Robin Wall Kimmerer is a botanist, distinguished teaching professor, and director of the Center for Native Peoples and the Environment at the SUNY College of Environmental Science and Forestry. She is a member of the Citizen Potawatomi Nation and prominent scholar on plant intelligence and ecology, which includes their communicative patterns. In her chapter, White Pine, Kimmerer (2021) describes the language of trees and their articulatory processes:

The soft sibilance of pine needles in the wind is an acoustic signature of pines. But this well-known “whispering of pines” is just a sound, it is not their voice. […] This is not some kind of mistaken anthropomorphism. […] Plants tell their stories not by what they say but by what they do. They tell their story in their bodies…their storytelling goes deeper than the curve of a windward branch. The tree is an integrator of all its experience and that of the surrounding community. When you have learned its lexicon, the story of the weevils, the drought, the fire, the blister rust, the wind, the canoe makers, and the maples are all plainly written. And more. […] The story of intelligences other than our own is one of continual expansion.

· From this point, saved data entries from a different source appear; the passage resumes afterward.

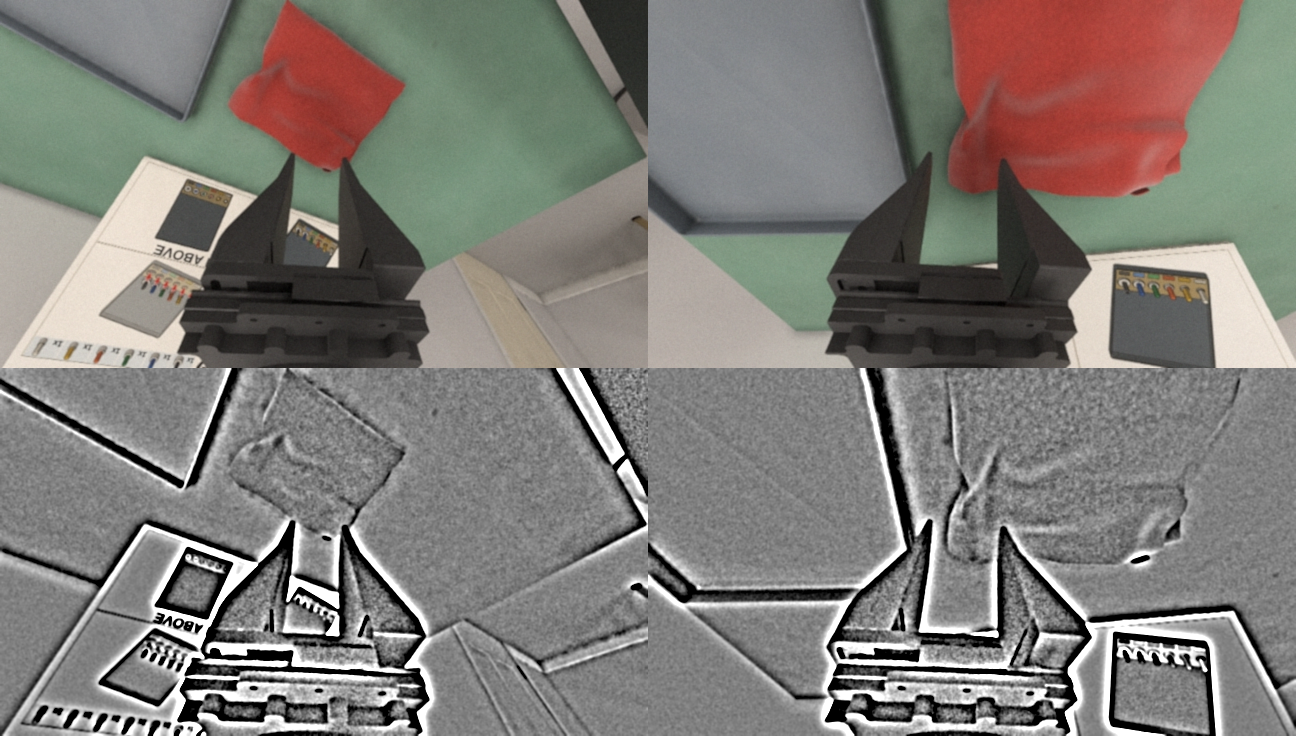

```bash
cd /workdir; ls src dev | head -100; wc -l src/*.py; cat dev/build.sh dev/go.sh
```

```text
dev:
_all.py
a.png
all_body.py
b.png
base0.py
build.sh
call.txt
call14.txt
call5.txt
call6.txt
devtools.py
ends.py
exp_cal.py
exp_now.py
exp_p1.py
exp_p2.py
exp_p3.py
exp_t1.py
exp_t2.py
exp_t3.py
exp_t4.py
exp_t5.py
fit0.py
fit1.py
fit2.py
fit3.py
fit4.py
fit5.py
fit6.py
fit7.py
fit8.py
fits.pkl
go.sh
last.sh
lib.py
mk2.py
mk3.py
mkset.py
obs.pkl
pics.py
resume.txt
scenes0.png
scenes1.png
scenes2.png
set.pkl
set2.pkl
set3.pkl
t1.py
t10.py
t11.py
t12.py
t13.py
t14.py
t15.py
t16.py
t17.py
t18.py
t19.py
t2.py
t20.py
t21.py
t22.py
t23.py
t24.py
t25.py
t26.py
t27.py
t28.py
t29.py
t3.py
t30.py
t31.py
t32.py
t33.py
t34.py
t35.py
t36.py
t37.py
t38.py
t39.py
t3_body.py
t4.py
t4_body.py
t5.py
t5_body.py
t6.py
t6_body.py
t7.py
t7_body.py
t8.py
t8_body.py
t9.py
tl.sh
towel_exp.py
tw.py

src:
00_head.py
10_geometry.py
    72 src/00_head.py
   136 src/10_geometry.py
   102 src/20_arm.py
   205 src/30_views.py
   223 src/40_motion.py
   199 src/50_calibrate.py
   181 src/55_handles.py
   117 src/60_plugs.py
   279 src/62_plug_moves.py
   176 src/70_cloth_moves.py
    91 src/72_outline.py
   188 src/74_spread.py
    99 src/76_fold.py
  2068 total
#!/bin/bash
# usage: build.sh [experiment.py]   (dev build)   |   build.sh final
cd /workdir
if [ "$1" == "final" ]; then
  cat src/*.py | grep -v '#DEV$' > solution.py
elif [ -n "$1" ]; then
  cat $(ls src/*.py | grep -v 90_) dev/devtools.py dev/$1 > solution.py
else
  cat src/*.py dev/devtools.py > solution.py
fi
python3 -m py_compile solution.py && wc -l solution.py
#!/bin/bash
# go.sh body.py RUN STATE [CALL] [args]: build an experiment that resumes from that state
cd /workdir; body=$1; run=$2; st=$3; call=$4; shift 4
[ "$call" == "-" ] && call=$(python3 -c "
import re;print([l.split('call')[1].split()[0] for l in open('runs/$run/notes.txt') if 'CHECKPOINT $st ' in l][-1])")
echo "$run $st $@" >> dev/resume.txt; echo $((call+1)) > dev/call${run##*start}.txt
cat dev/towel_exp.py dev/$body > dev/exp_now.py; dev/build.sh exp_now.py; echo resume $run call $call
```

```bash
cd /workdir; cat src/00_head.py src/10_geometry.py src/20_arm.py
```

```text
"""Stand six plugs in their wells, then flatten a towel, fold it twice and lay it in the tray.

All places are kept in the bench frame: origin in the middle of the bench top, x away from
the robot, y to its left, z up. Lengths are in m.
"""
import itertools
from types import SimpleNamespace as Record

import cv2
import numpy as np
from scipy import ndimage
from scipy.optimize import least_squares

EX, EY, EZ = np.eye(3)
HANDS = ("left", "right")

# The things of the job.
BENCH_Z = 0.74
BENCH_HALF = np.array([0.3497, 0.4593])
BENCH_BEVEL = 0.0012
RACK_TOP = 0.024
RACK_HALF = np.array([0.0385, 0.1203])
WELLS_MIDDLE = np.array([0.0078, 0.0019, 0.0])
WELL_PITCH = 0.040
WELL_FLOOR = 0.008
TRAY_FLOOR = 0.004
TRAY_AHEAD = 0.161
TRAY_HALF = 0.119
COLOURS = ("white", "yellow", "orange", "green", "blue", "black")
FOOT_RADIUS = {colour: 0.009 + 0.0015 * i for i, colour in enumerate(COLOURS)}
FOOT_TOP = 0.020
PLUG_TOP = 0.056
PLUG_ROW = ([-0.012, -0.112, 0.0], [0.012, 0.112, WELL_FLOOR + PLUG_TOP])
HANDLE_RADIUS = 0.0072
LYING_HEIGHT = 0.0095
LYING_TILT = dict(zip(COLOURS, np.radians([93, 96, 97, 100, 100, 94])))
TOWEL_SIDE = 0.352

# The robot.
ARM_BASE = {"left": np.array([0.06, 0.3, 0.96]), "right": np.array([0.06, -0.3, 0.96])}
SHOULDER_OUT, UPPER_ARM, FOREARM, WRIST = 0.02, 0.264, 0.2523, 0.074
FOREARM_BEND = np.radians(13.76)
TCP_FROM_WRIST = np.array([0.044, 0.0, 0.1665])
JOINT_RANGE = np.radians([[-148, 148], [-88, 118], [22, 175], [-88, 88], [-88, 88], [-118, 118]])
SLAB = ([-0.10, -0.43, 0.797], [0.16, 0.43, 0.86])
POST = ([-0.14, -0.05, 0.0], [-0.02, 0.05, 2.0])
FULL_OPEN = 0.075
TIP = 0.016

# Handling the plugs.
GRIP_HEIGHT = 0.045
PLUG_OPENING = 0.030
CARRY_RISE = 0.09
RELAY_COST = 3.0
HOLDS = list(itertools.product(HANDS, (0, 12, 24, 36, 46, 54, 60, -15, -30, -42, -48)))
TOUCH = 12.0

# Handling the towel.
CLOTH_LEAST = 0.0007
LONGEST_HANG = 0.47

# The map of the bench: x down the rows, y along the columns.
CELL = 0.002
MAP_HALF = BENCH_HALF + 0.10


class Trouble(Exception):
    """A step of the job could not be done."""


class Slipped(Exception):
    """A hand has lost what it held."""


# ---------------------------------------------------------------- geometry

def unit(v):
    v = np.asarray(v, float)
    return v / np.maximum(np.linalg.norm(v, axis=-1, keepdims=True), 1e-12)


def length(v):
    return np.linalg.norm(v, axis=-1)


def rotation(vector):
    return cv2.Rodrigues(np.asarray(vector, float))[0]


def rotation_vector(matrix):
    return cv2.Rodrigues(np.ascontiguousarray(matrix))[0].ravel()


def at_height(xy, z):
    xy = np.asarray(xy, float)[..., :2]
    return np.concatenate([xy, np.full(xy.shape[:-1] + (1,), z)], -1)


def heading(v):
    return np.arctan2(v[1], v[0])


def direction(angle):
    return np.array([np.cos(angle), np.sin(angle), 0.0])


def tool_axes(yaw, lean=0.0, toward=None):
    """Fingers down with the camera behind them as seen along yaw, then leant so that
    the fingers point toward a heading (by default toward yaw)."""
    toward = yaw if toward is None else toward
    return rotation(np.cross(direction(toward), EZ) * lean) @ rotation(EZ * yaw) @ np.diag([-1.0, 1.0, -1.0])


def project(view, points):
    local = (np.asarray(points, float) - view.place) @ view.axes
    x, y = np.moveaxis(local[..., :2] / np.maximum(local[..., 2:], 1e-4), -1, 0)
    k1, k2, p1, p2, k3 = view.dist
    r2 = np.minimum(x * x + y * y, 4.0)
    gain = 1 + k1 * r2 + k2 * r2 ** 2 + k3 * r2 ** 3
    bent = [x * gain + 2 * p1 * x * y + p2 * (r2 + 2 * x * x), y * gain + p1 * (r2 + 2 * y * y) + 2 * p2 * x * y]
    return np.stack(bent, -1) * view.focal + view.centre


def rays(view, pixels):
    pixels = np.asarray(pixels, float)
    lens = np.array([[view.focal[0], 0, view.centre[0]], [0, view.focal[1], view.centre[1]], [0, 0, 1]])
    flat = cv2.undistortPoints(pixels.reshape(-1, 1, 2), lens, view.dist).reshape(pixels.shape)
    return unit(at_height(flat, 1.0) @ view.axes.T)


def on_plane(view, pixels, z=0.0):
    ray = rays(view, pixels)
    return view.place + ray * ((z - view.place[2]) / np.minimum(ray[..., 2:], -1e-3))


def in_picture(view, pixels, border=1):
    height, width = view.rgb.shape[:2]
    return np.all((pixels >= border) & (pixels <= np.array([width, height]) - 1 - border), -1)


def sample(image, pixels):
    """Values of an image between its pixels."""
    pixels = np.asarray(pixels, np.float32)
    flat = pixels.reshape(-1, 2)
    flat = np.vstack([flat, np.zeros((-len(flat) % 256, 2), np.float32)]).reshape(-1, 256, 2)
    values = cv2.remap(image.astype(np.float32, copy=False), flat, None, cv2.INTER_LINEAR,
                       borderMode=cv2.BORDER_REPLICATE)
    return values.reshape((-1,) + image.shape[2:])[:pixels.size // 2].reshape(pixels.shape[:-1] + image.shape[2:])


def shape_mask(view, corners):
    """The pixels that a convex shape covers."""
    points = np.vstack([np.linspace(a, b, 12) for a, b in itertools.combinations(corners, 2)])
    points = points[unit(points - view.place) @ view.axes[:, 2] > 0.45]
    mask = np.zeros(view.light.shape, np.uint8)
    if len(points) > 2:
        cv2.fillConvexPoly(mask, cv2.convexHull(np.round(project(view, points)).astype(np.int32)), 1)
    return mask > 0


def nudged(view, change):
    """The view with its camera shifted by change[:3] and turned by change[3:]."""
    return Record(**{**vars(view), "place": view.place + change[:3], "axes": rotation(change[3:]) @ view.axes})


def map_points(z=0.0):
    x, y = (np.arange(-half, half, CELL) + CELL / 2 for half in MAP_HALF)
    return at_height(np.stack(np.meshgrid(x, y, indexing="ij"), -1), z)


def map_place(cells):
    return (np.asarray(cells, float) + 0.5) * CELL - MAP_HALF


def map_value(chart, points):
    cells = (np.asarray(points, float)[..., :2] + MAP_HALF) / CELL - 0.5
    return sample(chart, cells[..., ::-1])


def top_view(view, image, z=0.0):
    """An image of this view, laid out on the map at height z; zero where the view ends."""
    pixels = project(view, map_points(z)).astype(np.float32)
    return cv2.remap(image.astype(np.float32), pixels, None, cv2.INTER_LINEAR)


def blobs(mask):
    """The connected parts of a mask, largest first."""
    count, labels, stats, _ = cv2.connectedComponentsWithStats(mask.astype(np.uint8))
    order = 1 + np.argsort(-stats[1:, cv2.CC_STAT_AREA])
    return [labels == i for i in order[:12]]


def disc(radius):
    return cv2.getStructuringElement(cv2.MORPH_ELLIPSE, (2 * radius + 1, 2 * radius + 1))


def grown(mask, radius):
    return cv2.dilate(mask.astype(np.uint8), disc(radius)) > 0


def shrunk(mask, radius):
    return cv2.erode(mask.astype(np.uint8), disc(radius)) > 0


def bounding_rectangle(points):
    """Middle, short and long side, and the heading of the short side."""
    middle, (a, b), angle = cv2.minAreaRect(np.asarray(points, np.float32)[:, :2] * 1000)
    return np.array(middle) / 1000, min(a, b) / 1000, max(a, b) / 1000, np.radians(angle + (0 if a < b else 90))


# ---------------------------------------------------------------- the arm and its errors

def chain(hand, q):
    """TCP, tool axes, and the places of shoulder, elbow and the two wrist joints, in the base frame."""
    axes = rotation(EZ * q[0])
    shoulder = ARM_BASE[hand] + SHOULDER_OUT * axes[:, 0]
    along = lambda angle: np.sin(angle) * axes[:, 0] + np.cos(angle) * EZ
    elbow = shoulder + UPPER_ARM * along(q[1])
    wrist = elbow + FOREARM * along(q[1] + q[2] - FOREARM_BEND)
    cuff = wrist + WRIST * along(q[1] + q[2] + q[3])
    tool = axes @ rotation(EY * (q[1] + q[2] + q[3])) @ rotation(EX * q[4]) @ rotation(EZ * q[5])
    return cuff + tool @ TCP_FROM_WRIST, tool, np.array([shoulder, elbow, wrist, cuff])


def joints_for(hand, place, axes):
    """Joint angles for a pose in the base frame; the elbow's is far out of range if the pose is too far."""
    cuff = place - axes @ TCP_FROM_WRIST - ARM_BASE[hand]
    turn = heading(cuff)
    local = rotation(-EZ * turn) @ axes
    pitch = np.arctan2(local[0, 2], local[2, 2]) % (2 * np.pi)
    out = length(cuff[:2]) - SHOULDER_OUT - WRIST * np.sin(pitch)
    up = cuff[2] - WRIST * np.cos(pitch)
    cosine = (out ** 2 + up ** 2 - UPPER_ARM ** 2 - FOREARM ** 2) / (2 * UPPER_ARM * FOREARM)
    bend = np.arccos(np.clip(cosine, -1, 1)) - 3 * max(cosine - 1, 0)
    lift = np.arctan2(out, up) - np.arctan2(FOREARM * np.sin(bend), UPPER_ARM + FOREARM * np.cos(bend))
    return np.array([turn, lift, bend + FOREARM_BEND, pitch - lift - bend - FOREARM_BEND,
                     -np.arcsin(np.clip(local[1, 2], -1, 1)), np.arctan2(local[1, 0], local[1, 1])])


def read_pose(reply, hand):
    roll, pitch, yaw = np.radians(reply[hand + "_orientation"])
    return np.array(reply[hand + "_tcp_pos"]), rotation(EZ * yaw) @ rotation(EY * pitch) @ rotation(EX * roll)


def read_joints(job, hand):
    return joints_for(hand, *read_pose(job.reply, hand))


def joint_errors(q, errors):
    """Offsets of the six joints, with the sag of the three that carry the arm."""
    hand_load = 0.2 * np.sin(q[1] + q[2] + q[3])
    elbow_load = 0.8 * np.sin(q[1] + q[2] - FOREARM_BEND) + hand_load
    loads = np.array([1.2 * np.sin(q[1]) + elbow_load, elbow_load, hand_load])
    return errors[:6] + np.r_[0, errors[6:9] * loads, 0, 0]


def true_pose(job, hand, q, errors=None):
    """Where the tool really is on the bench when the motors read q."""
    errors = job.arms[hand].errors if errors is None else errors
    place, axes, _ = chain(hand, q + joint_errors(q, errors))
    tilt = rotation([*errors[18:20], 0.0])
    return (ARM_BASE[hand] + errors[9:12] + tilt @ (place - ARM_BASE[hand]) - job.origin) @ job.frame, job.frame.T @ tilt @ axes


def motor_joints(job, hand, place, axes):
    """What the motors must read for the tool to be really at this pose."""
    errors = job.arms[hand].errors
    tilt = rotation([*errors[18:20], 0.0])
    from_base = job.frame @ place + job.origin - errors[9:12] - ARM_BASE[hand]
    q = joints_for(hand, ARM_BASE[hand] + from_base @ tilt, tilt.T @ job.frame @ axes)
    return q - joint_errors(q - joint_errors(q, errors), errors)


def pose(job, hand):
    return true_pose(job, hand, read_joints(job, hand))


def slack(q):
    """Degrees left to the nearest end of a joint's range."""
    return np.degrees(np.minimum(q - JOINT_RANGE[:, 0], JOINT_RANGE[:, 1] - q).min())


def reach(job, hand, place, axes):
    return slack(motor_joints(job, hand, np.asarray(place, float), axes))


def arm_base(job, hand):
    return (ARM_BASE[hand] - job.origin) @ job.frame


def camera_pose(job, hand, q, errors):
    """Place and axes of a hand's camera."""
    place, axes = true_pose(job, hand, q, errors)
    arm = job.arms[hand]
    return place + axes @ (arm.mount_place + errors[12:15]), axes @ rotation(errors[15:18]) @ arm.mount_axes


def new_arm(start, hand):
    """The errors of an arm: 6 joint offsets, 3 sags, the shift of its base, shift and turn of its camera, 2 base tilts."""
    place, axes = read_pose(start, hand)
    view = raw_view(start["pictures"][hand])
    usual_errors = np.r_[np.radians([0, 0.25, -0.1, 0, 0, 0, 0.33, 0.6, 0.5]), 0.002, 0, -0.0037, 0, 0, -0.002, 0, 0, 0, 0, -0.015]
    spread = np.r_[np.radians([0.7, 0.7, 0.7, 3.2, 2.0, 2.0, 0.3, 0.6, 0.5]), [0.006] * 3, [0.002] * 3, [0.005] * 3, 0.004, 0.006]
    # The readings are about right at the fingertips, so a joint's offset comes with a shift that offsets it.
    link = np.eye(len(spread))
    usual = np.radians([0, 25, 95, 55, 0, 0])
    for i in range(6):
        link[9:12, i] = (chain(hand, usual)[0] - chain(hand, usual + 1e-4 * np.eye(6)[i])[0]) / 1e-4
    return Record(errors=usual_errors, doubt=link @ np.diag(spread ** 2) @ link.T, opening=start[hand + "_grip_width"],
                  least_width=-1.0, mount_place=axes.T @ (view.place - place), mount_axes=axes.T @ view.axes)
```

 Reimagining language beyond the articulators of a sagittal diagram, however, has not been the traditional focus of applied linguistics. Language acquisition has largely been viewed as a highly individualized psycholinguistic process (Larsen-Freeman, 2020). Sociolinguistic research nuanced this notion, however, stating that social interaction plays a crucial role in language development (Firth & Wagner, 1997). Post-humanism opens applied linguistics up to the notion that communication occurs not just between humans, but also with non-human interlocutors (Lau, 2022). This can include forming relationships with technology (van Lier, 2004) or the land itself (Chung & Chung Arsenault, 2023). But what do we really know about land, the place that plants call home?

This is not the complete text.